Fhit activates TK1 expression.
(A) Western blot analysis of TK1 and TYMS expression in siRNA transfected HEK293 cells. Western blots were performed on 5 independent experiments, and a representative blot is shown. (B) Western blot analysis of TK1 expression in siRNA transfected HEK293 cells with or with exogenous Fhit overexpression. pRcCMV expression plasmid carrying FHIT cDNA was co-transfected with FHIT siRNAs to achieve exogenous Fhit overexpression. A representative blot is shown. (C) Western blot analysis of TK1 expression in Fhit+/+ and Fhit−/− mouse kidney epithelial cells. A representative blot is shown. (D) Western blot analysis of TK1 expression in A549 cells with Fhit stably knocked down for 7–9 weeks. A representative blot is shown.
Figure 6.
Loss of Fhit causes replication stress-induced chromosomal instability.
(A) Cyclin A and 53BP1 immunofluorescence after Fhit knockdown in HEK293 cells. Representative images are shown; bars, 20 µm. (B and C) Histograms of 53BP1 nuclear bodies/G1 phase cell 3 days following siRNA transfection (B) or 14 days after siRNA transfection with fresh siRNAs transfected every 4 days (C). G1 phase cells were defined as cells negative for Cyclin A staining. Mann-Whitney rank sum test was used to determine P-values. (D) Representative images of DAPI-stained nuclei in siCtrl or siFHIT cells. Arrow marks a micronucleus; bars, 5 µm. (E) Quantification of micronucleated cells 3 days after siRNA transfections. Bar graphs represent the means, and error bars mark the standard deviations. P-value determined using a 2-sided T-test. (F) Percentage of aneuploid or tetraploid kidney cells established from Fhit+/+ or Fhit−/− mouse kidney epithelial cells. Cells were sub-cultured 8 times and metaphase chromosomes were prepared and counted (n = 37 for Fhit+/+; n = 40 for Fhit−/− metaphases). (G) Quantification of the number of breaks/metaphase for the mouse kidney cells described in (F).
Figure 7.
Genomic instability in Fhit-deficient cells correlates with onset of rapid proliferation and immortalization.

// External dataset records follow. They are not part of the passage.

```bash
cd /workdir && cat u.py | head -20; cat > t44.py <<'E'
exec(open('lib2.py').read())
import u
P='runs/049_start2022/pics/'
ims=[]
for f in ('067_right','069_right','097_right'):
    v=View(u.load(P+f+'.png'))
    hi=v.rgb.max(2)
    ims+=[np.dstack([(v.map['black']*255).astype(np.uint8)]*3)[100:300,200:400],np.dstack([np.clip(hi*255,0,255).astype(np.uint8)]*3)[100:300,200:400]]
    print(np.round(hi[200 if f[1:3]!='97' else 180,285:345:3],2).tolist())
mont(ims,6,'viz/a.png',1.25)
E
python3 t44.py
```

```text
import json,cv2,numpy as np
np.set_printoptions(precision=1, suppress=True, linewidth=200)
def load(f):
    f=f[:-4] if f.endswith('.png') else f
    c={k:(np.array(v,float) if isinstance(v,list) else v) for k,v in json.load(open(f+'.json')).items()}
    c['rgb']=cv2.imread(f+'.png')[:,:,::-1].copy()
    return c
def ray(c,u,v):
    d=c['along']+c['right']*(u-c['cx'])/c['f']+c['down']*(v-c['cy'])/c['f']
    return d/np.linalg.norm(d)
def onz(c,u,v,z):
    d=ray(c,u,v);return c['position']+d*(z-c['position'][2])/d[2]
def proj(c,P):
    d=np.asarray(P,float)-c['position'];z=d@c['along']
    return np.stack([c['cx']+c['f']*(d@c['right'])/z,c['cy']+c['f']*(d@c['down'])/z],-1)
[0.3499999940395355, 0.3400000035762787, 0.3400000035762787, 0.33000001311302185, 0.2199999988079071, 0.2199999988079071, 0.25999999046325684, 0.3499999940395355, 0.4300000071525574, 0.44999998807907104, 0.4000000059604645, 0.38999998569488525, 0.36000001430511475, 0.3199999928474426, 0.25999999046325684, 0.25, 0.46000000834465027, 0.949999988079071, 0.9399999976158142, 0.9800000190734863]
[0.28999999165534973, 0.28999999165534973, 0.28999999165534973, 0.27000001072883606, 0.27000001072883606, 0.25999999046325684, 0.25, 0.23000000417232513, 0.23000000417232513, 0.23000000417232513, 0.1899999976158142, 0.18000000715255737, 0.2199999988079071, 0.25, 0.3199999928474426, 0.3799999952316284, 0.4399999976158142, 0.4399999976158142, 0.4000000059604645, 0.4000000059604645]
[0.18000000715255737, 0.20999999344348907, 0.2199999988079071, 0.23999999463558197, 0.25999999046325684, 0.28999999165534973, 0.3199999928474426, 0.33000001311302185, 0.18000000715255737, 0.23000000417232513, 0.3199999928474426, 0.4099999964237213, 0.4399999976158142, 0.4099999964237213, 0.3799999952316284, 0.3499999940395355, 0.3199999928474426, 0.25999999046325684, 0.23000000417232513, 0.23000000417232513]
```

(A) Analysis of Fhit+/+ and Fhit−/− 3T3 MEF cell lines (n = 3, cell lines established from 3 embryos for each mouse strain). Arrows mark the passage numbers when MEFs became immortalized. (B) Western blot of Fhit+/+ MEFs for Fhit and GAPDH expression. Immunoblots were performed on lysates obtained at the indicated passage number. (C) Summary of copy number aberrations (CNAs) in pre- and post-senescence MEFs from Fhit+/+ and Fhit−/− mice. (D) The Fhit loss–induced genome instability model. Deletions in FHIT alleles occur due to FRA3B fragility causing loss of Fhit protein expression. Fhit loss causes dTTP pool insufficiency triggering replication stress, followed by stress-induced chromosomal instability. Chromosomal instability increases the likelihood of activating mutations in oncogenes and/or inactivating mutations in tumor suppressors, which are then selected for, facilitating cell transformation.